Dos horas después, en una granja, más o menos lavados, nos disponíamos a la cena, con gran apetito. El cochero, hombre de mucho reposo, obsequiaba con rapé al viejo Sutchok, que le tomaba con frenesí.

Vladimiro estaba melancólico, inclinada la cabeza. Jermolai limpiaba las escopetas. Husmeaban los perros una sopa de avena que, se cocía para ellos, y movían alegremente el rabo. En el establo, los caballos piafaban y relinchaban sintiéndonos.

X EL BOSQUE Y LA ESTEPA

Tal vez haya fatigado al lector con mis relatos de cacería. Que se tranquilice ahora; he señalado el término de estas páginas. Solamente le pido autorización para añadir algunas observaciones cinegéticas.

La caza con escopeta está llena de atractivos por sí misma, "für sich", como solía decirse cuando estaba de moda la filosofía de Hegel. Si el cielo no os ha hecho cazador, no por eso dejaréis de ser amigo de la naturaleza. Por lo tanto, algo que podéis envidiar a los discípulos de San Huberto. ¿0 acaso no llegáis a comprenderme?

¿Conocéis los goces que se experimenta cuando se parte para una cacería al romper el alba de un hermoso día primaveral?

Estáis en la escalinata; el color del cielo es todavía un gris sombrío, brillan aún algunas estrellas, corre un viento suave, como una ligera onda; perduran los murmullos discretos y confusos de la noche, están los árboles envueltos en una especie de velo. En el carro se coloca la alfombrita, el tarro de té, el samovar.

Los caballos se estremecen, piafando; una pareja de gansos, apenas despiertos, atraviesan silenciosamente el camino.
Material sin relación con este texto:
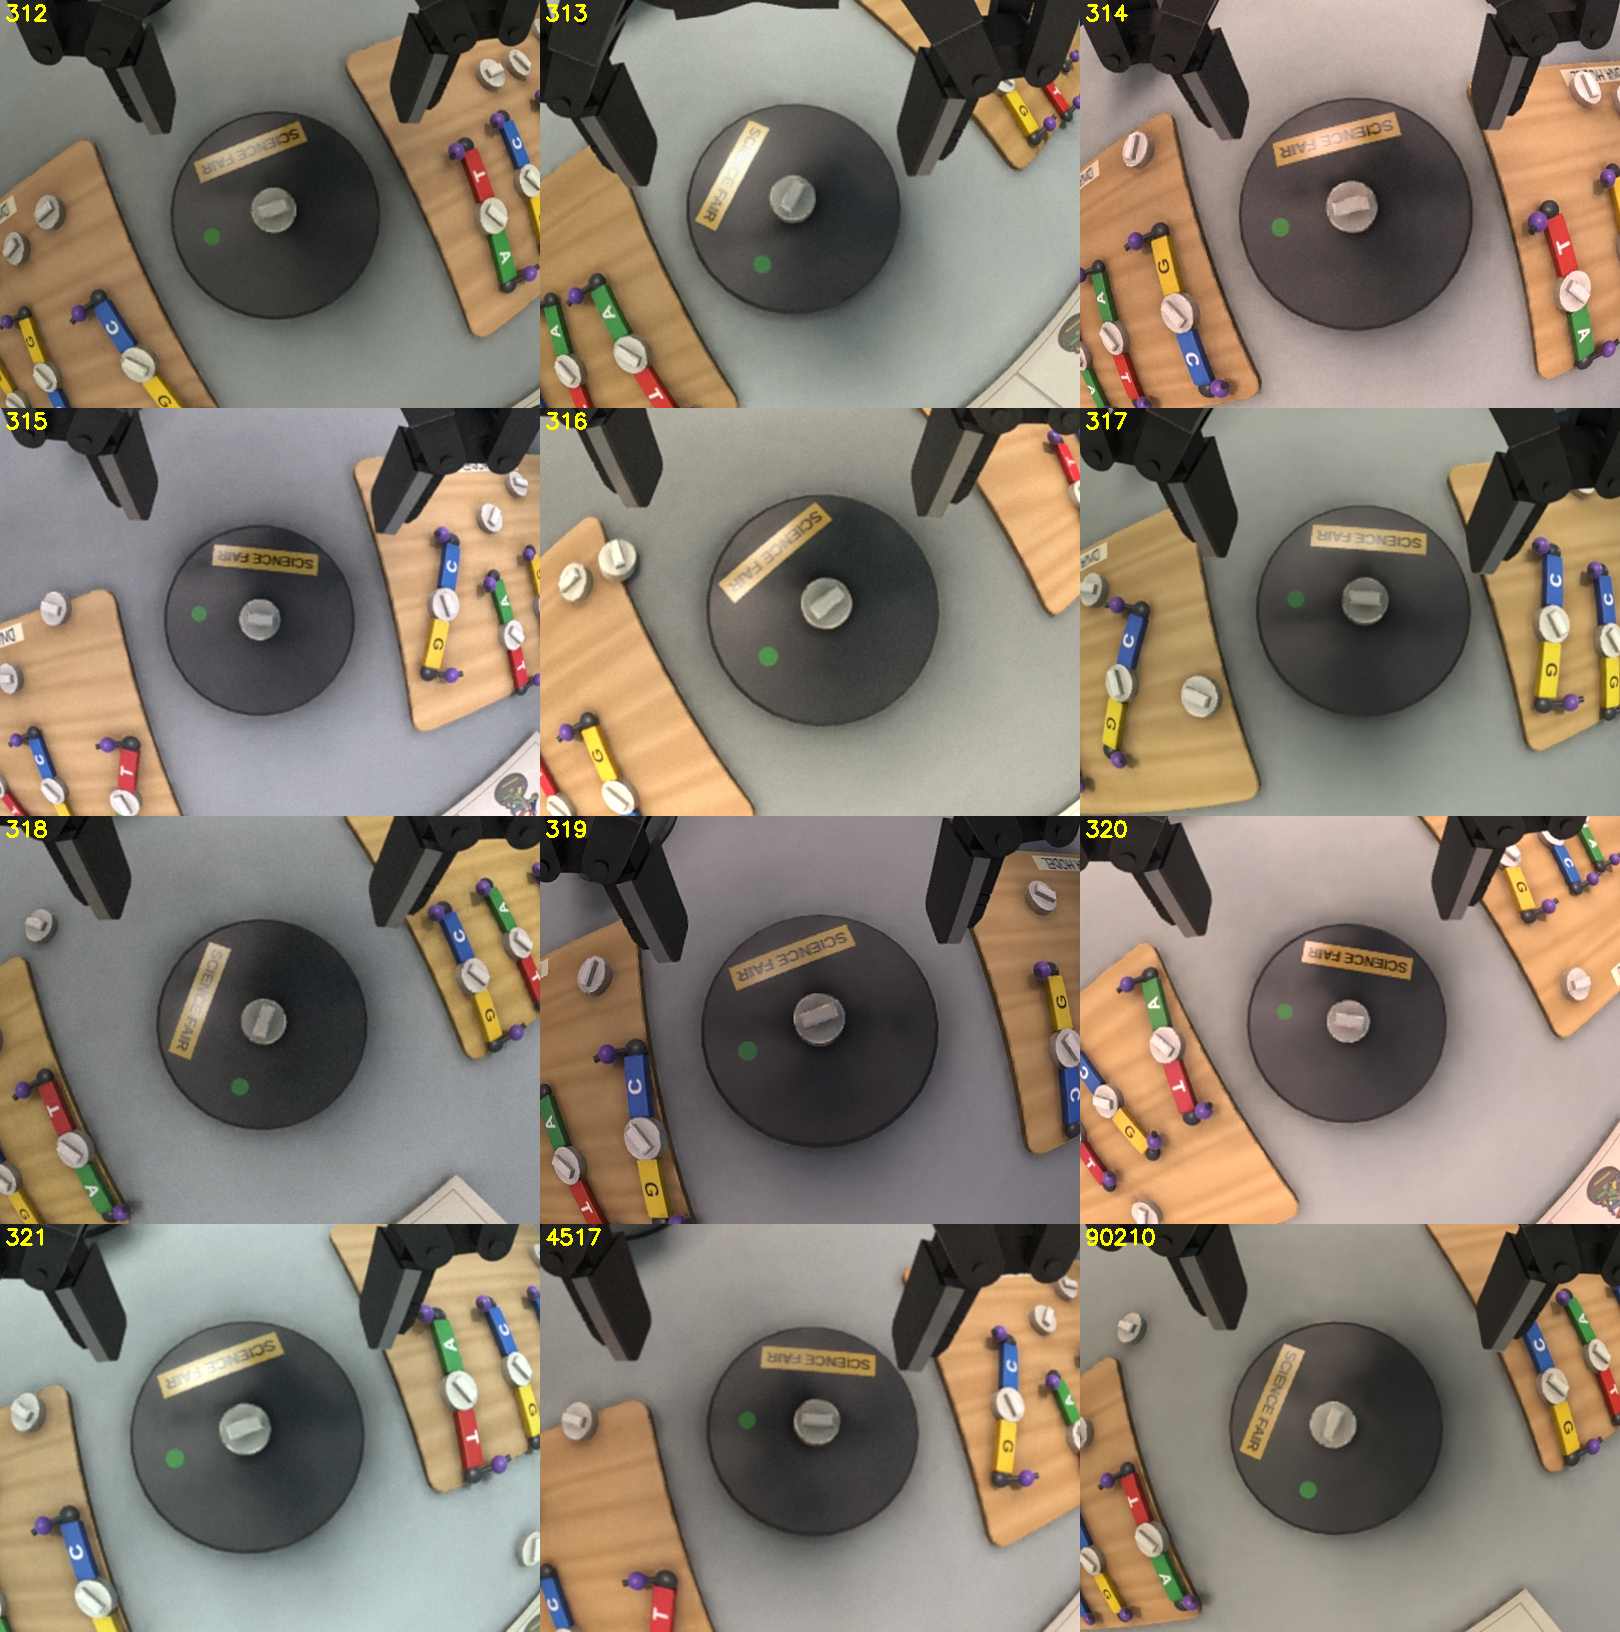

Detrás de una cerca, el guardián ronca tranquilamente. En la atmósfera fresca no hay un solo sonido que no se incruste nítidamente y quede como grabado.

Os instaláis en el vehículo, los caballos arrancan a un tiempo, se pasa frente a la iglesia, se baja la pendiente, luego se dobla a la derecha, junto al dique: el estanque está cubierto de neblinas blancuzcas; sentís frío, os alzáis el cuello de vuestro abrigo. Los caballos atraviesan con gran ruido los charcos de agua, mientras el cochero silba en el pescante.